Quando m’accorsi che nella grazia e nella virtù aveva ormai raggiunto diversi fratelli più anziani di lui, udito il loro consiglio, gli affidai l’incarico di vice superiore. Non era certo questo il suo desiderio, ma, poiché si era votato interamente all’obbedienza, accettò docilmente. Tuttavia, parlandomi in privato, cercò in molti modi di farmi accettare le sue dimissioni, portando come ragioni l’età, l’inesperienza, e anche l’amicizia che allora stava spuntando tra noi: temeva che in quella carica avrebbe avuto meno possibilità di amare e di essere amato.
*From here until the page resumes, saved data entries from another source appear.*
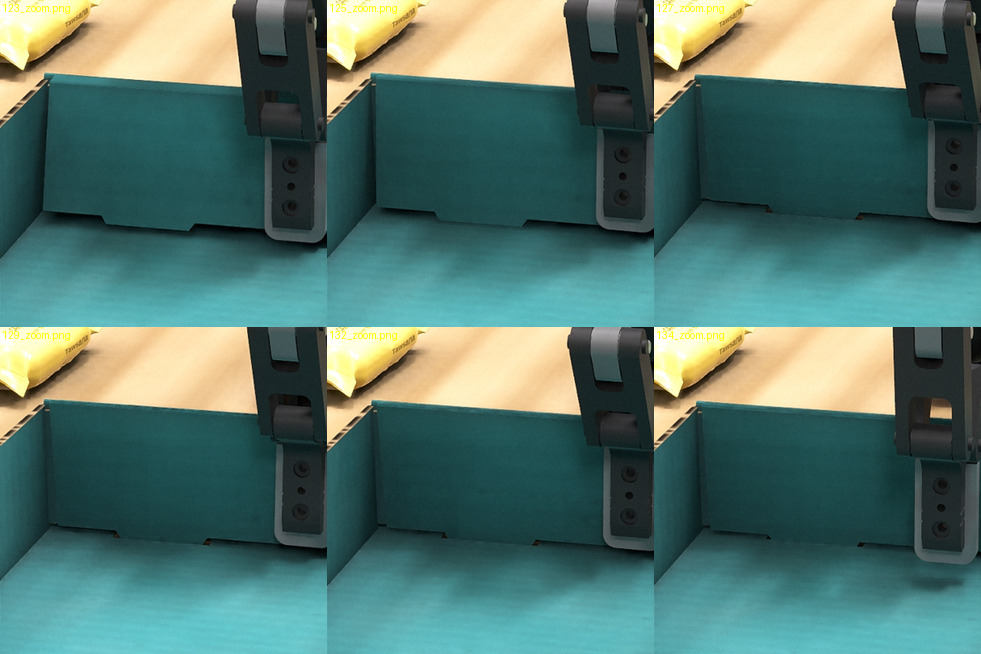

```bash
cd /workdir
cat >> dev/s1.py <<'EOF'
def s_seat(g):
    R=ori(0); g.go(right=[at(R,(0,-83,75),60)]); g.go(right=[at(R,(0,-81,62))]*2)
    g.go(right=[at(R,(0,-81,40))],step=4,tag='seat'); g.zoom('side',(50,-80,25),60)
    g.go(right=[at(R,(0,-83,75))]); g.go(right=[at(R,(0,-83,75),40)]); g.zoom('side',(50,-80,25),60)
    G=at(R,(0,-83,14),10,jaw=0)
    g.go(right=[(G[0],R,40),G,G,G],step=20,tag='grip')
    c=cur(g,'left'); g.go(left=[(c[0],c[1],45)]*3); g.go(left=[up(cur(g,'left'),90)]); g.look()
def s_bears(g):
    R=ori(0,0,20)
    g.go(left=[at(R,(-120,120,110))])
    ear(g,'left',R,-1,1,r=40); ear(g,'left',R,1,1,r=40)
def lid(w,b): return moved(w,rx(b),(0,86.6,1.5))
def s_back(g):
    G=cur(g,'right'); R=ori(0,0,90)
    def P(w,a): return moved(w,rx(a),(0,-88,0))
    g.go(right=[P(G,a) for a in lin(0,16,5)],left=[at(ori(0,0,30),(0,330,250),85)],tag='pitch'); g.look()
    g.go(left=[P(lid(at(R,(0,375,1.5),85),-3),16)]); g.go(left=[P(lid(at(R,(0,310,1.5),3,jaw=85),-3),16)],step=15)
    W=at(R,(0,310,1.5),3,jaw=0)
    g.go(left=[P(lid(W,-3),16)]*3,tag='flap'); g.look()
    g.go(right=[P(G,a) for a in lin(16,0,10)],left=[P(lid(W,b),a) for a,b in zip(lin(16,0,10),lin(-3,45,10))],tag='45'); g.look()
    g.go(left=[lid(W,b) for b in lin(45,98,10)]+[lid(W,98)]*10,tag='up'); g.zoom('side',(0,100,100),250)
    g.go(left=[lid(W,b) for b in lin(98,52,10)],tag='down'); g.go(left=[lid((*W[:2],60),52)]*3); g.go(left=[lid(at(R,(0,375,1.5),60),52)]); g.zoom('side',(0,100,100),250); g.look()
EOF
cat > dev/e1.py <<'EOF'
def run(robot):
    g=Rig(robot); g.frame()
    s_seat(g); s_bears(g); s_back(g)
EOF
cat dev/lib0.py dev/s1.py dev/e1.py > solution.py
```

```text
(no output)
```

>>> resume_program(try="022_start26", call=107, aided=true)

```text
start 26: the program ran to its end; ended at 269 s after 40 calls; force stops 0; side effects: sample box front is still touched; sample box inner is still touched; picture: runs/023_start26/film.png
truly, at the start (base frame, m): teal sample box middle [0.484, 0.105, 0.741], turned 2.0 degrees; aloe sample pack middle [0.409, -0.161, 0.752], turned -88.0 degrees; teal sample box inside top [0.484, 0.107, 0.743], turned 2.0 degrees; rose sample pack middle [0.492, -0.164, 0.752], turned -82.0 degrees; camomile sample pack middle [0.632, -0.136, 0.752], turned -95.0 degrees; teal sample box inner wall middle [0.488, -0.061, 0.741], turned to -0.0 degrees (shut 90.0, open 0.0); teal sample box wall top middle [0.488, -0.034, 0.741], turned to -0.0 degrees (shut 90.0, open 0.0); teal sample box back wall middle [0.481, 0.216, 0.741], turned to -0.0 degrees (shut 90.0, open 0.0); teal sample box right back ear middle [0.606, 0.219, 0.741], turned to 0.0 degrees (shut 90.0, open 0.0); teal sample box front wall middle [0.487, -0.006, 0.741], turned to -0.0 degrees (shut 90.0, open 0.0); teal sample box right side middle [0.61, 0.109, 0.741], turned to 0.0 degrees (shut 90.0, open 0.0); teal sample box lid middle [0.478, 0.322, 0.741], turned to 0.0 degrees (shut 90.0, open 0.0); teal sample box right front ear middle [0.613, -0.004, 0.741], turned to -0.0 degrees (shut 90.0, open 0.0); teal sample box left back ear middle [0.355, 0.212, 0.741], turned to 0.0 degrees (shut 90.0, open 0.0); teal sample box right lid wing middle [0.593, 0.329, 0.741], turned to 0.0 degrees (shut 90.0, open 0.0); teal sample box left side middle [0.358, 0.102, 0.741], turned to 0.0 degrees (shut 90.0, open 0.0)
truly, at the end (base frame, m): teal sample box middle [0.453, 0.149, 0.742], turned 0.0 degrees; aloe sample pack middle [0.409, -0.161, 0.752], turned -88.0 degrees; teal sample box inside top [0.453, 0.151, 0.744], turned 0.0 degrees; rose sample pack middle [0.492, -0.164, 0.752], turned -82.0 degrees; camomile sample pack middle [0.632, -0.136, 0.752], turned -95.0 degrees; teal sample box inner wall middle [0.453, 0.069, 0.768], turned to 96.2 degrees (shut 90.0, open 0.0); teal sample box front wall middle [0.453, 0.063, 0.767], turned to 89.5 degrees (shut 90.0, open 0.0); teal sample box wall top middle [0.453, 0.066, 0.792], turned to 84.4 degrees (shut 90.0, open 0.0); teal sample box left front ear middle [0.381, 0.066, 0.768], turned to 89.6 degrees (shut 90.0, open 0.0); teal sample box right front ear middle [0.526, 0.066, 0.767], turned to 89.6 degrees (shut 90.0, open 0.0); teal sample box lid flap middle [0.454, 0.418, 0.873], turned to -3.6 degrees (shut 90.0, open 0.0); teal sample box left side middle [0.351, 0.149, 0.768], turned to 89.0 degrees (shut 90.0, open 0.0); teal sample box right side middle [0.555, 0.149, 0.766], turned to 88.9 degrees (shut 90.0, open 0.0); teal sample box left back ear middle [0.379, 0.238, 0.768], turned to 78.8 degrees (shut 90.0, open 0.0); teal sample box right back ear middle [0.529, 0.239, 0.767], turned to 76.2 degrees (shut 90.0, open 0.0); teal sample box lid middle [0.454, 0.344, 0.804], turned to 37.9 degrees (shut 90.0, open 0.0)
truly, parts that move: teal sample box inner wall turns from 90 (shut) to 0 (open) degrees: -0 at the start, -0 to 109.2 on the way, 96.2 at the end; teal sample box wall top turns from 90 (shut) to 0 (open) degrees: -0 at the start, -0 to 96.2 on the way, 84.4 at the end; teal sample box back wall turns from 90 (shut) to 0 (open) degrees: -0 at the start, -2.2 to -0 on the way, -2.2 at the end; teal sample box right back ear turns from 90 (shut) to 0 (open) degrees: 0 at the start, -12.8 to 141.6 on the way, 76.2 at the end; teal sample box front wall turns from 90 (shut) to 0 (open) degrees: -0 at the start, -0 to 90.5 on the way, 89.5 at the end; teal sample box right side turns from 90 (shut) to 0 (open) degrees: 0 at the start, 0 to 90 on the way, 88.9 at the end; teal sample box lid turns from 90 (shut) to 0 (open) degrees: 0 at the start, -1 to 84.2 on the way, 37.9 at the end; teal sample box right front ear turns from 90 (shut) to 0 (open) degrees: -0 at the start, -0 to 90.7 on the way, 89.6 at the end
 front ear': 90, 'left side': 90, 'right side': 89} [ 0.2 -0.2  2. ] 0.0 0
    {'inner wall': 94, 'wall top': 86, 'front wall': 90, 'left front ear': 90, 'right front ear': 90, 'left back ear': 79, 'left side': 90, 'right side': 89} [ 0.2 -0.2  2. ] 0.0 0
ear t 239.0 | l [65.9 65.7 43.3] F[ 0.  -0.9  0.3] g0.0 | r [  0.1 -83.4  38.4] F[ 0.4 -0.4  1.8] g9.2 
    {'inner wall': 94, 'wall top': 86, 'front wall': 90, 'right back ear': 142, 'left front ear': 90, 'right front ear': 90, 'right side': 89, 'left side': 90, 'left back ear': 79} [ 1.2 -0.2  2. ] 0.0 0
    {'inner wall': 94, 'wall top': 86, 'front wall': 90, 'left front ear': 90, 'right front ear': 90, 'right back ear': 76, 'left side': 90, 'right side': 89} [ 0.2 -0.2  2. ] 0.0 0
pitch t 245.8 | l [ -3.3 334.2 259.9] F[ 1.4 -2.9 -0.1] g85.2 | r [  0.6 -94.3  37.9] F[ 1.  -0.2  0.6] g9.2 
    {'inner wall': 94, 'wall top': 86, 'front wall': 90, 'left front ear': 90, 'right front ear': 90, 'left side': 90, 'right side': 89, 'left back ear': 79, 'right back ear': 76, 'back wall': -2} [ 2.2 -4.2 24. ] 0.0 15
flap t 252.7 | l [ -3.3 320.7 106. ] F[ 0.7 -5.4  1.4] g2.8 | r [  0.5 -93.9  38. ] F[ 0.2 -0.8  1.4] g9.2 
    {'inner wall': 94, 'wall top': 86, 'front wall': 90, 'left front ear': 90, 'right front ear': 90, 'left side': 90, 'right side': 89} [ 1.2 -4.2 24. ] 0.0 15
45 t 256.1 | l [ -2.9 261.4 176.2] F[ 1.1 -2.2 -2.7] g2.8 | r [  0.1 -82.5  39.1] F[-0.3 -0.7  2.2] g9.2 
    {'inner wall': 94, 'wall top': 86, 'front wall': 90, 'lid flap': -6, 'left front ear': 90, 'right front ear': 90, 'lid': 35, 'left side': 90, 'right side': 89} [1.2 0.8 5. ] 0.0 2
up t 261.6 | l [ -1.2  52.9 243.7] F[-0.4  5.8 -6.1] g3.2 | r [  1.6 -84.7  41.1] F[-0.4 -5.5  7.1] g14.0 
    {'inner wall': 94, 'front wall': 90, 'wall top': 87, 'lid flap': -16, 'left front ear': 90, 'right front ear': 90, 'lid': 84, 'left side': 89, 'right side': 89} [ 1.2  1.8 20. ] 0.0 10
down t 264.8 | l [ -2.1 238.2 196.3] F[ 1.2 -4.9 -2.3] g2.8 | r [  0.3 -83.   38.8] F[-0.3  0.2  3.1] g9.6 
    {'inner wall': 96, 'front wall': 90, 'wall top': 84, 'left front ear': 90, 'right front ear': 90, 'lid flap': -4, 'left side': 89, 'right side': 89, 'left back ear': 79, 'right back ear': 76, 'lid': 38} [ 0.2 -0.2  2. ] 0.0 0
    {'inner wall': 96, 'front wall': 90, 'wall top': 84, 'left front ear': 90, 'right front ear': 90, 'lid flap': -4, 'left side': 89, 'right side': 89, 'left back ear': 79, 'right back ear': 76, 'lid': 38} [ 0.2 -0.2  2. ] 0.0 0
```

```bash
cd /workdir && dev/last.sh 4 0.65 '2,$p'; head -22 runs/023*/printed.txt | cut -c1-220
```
Ma poiché, nonostante tutti questi tentativi, non riusciva a ottenere niente, cominciò con piena libertà, anche se con umiltà e moderazione, a rivelare i timori che nutriva per tutti e due, e a dire tutte quelle cose che in me gli piacevano di meno, sperando, come mi confidò in seguito, che questa sua presunzione mi avrebbe offeso, e così mi sarei piegato più facilmente nel concedergli quanto mi chiedeva.
Questa sua libertà di cuore e di parola invece ebbe solo l’effetto di portare al vertice la nostra amicizia: lo volevo come amico, e non come uno qualsiasi. Si rese conto che quello che aveva detto mi rendeva felice e che avevo risposto umilmente ad ogni singola osservazione, dandogli soddisfazione in tutto, e che non solo non avevo trovato motivo alcuno di offendermi, anzi, ne avevo tratto frutti più abbondanti. Allora cominciò anche lui ad amarmi più di prima, a manifestarmi il suo affetto, a riversarsi interamente nel mio cuore. Tutto questo dimostrò a me la sua sincerità e a lui la mia pazienza. Anch’io, dandogli il contraccambio, quando si presentò l’occasione, ritenni di doverlo riprendere con maggior severità, non risparmiandogli parole che sembravano insulti, ma questa mia sincerità non lo rese né impaziente né ingrato. Allora cominciai a rivelargli i miei propositi più intimi, e lo trovai fedele.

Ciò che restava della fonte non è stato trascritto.